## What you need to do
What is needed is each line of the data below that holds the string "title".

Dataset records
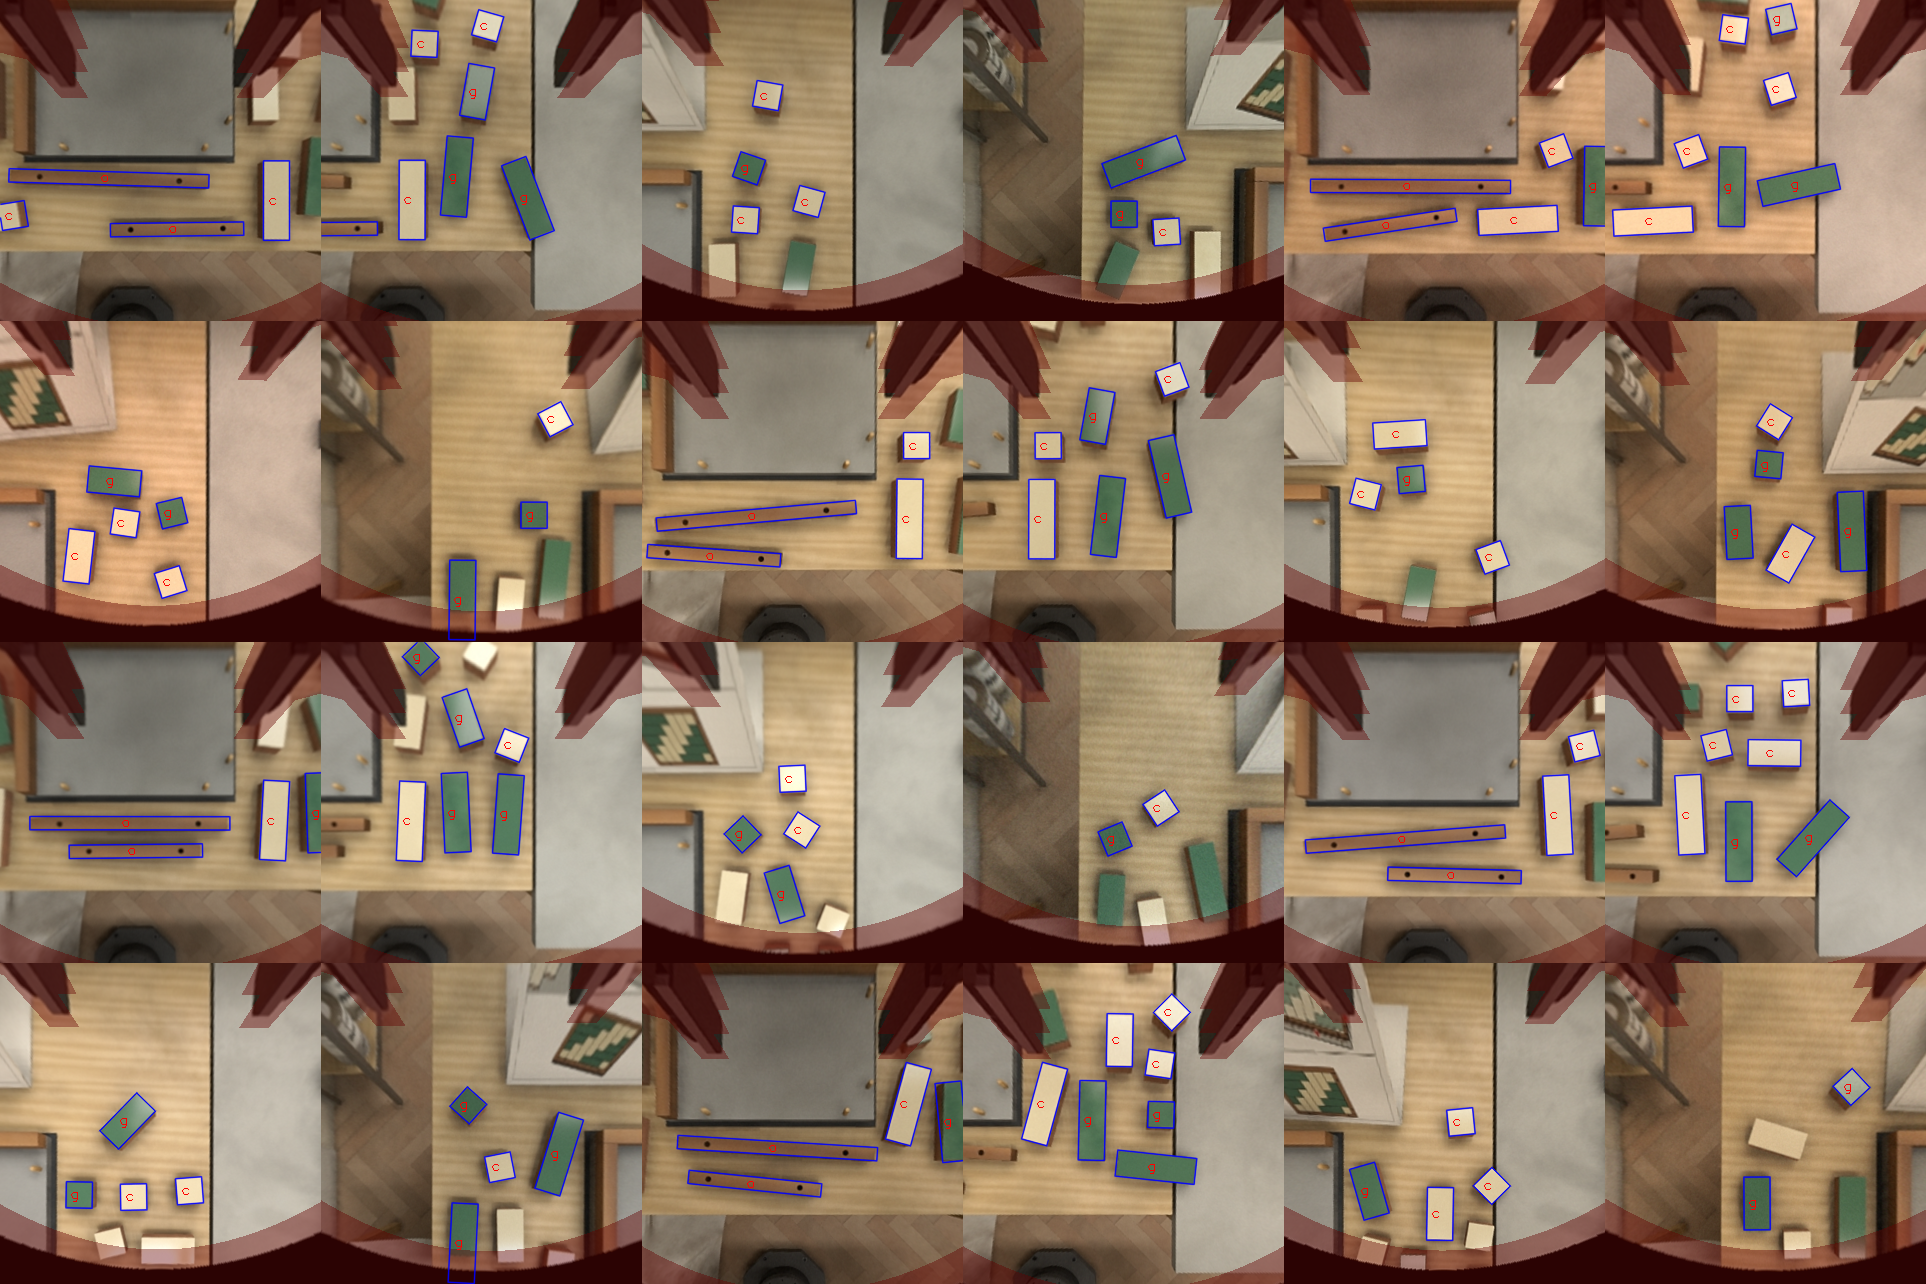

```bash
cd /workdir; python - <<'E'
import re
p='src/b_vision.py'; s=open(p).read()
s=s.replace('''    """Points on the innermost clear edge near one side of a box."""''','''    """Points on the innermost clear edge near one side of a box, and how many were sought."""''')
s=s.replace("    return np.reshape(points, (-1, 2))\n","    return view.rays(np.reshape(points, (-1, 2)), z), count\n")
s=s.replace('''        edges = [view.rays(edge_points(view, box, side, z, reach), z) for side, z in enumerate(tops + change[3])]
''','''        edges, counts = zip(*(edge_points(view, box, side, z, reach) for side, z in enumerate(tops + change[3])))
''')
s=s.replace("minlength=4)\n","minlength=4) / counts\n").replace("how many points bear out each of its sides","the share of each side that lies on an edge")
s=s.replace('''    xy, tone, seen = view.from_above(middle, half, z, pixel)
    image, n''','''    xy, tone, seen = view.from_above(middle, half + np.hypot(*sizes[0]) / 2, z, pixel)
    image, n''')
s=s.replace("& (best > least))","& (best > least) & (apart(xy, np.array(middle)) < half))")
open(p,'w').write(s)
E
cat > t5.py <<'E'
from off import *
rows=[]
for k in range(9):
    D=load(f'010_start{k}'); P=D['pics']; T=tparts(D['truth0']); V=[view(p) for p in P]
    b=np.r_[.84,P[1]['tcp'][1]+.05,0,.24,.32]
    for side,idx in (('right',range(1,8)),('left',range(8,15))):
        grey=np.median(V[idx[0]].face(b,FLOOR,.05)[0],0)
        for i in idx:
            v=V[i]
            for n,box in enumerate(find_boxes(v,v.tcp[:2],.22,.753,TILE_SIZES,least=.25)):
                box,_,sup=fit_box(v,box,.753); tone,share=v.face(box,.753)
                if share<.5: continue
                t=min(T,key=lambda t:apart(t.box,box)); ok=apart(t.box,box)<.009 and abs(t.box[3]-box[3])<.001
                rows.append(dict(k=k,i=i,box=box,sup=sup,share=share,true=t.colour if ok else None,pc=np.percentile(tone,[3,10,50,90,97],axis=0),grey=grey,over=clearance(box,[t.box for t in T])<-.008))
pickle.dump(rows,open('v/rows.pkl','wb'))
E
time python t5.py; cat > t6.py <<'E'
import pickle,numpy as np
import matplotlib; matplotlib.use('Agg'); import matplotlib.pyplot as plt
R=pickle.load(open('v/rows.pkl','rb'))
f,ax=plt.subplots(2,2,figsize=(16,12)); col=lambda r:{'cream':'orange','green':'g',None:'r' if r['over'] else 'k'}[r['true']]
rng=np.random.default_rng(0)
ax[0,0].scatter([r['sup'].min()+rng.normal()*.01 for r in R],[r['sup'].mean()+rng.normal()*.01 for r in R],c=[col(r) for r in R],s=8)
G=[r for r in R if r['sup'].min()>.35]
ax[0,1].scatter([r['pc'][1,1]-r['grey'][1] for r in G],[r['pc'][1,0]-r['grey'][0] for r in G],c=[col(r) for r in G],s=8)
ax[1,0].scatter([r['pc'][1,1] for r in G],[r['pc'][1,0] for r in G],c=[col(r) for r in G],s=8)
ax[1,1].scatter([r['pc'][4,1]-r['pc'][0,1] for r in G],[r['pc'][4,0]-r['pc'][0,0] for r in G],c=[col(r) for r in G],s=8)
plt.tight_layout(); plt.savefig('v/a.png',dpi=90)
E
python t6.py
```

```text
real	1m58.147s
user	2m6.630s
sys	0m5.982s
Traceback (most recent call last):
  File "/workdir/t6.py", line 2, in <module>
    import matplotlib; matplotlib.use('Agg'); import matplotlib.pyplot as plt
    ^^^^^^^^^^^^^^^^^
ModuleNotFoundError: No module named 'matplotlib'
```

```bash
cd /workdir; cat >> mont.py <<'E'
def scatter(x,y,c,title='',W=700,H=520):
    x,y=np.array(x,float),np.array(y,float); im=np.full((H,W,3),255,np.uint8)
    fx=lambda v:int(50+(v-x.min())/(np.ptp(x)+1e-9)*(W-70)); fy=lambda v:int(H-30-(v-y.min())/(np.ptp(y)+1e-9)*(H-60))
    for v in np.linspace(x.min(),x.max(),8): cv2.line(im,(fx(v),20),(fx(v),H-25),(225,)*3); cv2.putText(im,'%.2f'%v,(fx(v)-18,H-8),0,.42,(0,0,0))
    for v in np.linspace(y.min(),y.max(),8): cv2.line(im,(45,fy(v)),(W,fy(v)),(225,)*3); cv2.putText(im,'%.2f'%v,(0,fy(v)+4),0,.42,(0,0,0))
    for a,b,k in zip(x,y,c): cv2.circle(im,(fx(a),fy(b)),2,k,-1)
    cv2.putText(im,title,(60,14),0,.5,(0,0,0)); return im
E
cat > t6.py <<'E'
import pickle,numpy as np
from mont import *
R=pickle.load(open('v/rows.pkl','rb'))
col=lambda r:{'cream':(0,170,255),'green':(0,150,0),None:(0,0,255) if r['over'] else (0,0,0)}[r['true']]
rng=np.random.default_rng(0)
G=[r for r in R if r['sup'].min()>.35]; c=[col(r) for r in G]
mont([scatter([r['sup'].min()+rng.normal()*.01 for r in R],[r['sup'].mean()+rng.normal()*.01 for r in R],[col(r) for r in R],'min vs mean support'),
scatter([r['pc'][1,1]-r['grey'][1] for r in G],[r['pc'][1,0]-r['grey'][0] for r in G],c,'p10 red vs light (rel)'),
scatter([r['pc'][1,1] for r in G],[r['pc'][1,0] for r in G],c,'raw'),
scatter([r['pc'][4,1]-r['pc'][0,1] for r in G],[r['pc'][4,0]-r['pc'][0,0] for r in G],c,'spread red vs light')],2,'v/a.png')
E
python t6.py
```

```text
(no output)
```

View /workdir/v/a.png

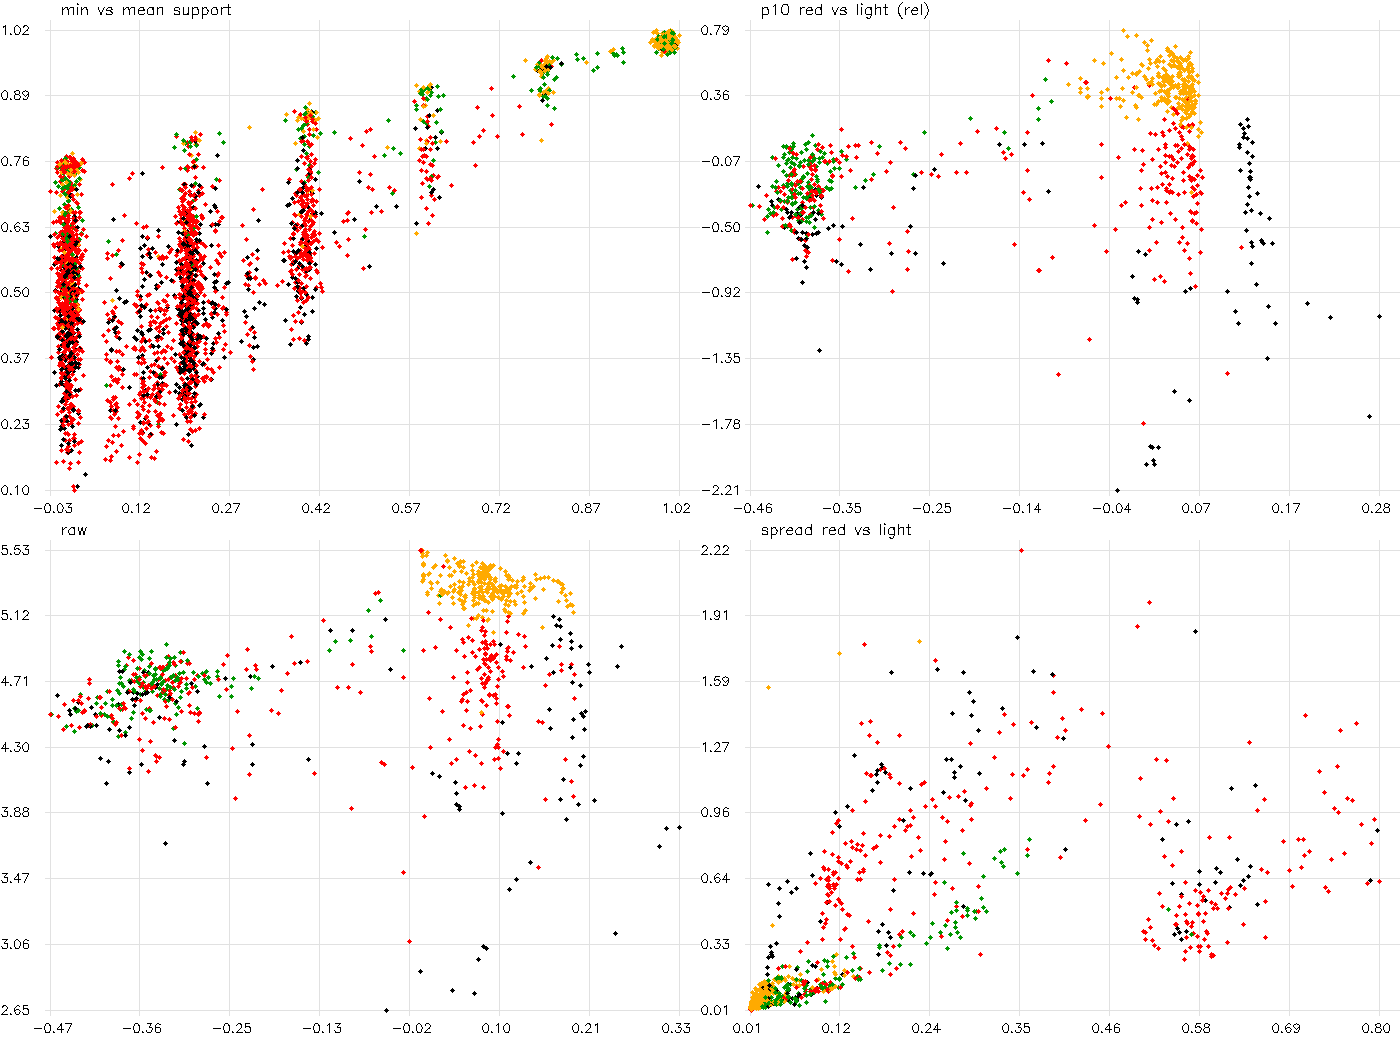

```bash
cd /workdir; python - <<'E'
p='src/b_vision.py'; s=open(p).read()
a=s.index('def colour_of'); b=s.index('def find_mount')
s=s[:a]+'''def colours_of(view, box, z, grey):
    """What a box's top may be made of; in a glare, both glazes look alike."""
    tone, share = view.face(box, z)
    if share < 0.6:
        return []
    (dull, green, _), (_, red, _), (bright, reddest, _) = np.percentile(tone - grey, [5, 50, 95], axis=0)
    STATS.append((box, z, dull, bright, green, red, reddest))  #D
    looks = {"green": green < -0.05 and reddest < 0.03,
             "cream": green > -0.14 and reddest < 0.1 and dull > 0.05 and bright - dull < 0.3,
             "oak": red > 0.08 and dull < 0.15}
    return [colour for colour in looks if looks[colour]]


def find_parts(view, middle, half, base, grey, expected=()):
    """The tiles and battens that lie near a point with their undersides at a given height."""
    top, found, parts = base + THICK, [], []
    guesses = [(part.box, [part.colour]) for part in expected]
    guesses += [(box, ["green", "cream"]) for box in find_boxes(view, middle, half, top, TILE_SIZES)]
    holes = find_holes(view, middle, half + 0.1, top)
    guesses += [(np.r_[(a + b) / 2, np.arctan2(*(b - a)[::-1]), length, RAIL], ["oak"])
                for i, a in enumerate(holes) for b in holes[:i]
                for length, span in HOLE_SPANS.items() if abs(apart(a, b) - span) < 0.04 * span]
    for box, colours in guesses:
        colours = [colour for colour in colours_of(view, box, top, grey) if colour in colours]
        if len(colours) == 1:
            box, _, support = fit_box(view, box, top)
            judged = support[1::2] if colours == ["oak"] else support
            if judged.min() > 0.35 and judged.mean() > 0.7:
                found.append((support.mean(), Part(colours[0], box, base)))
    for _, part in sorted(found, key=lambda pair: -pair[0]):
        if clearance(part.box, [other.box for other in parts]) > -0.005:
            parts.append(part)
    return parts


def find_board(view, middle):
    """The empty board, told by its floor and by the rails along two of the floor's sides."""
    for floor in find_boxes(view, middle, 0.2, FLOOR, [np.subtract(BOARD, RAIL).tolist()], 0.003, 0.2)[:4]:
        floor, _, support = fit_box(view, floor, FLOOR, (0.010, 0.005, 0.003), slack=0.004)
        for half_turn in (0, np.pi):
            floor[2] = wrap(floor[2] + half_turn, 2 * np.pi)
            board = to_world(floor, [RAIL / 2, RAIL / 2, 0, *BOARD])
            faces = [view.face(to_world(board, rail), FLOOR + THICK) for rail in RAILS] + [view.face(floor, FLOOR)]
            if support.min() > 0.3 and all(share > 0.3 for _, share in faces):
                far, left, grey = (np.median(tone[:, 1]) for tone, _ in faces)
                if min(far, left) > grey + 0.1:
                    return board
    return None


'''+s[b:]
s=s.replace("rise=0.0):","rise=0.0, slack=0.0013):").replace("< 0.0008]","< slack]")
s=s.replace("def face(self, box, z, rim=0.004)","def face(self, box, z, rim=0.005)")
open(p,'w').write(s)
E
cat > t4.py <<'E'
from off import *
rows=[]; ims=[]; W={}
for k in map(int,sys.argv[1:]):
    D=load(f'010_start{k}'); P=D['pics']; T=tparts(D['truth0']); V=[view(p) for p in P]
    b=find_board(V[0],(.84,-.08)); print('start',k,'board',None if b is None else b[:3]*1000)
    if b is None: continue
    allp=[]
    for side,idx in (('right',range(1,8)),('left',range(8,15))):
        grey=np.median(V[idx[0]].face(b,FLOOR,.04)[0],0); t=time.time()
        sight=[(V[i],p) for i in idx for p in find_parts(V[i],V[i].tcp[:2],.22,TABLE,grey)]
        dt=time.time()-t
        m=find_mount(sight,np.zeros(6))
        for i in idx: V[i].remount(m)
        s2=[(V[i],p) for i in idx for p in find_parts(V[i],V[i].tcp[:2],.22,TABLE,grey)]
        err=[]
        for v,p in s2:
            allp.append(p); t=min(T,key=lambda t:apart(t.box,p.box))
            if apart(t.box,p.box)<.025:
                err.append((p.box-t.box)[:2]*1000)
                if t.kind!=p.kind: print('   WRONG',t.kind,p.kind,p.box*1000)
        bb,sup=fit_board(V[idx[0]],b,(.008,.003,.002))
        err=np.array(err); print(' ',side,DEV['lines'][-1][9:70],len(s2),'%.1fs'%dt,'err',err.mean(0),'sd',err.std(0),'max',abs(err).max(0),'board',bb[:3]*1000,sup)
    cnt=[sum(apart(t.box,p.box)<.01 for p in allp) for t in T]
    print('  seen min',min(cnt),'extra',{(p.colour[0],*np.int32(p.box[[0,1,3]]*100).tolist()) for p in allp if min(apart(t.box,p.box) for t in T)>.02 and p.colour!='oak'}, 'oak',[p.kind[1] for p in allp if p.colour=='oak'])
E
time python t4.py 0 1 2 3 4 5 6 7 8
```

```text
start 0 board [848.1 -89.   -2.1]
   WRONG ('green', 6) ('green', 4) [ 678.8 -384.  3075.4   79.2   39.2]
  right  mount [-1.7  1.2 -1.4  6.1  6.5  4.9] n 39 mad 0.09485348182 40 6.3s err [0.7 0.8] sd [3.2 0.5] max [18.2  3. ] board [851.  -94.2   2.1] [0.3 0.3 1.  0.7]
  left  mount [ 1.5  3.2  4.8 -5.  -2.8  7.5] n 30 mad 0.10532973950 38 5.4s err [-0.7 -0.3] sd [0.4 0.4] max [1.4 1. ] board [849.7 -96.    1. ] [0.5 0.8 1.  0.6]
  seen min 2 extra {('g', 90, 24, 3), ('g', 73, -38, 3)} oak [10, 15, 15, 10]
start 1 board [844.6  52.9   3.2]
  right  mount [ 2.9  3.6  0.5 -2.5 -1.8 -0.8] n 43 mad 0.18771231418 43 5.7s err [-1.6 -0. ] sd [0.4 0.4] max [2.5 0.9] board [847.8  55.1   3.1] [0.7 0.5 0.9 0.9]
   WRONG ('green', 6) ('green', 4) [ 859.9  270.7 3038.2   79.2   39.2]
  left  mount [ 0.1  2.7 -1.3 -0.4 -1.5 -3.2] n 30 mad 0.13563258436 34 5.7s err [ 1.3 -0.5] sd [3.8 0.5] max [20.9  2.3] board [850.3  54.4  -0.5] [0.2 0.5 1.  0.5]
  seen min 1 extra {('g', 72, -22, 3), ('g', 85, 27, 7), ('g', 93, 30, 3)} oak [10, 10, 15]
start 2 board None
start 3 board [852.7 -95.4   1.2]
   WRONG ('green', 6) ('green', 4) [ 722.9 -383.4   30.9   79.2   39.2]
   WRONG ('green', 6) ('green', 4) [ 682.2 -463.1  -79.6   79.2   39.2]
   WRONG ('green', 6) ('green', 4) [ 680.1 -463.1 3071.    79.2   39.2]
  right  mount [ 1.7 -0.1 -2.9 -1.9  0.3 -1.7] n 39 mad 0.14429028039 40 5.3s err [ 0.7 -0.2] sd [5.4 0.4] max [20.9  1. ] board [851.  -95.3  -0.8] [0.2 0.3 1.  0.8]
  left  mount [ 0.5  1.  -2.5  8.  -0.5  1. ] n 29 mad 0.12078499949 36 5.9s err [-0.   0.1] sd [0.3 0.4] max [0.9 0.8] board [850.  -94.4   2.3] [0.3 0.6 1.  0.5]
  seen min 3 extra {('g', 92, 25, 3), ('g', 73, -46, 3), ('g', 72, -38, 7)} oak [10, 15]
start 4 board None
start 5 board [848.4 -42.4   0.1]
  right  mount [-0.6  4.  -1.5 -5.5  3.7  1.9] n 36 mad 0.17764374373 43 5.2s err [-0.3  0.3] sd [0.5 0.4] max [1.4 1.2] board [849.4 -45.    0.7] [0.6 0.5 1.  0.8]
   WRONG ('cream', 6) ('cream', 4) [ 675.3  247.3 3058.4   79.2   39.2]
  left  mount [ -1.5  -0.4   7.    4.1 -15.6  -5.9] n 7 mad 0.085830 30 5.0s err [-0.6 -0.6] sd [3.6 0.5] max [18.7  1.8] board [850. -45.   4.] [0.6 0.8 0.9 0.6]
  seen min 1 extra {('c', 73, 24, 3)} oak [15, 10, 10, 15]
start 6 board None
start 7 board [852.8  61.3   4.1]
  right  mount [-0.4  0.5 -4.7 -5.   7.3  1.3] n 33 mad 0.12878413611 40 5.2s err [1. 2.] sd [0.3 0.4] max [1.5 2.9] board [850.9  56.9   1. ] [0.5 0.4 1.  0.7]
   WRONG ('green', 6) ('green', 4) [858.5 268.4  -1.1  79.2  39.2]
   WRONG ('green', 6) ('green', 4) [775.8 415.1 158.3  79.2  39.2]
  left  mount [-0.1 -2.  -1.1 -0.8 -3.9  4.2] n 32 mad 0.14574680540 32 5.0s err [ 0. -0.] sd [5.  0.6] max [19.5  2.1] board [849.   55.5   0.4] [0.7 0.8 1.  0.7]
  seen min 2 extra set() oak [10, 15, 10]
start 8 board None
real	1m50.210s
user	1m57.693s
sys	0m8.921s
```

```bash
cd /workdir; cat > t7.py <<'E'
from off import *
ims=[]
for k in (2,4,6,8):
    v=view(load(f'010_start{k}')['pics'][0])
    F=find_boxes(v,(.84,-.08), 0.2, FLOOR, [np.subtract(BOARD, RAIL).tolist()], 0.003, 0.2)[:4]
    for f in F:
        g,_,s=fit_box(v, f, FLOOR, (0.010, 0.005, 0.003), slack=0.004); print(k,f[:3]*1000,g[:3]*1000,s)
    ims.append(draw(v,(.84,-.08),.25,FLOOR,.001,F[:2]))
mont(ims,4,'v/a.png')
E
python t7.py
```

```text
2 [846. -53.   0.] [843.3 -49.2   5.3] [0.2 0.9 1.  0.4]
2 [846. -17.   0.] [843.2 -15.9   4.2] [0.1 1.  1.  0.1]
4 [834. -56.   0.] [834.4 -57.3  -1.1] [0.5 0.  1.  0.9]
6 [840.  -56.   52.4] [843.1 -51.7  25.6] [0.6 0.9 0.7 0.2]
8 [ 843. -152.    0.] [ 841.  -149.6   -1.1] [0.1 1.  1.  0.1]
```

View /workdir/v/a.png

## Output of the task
def scatter(x,y,c,title='',W=700,H=520):
    cv2.putText(im,title,(60,14),0,.5,(0,0,0)); return im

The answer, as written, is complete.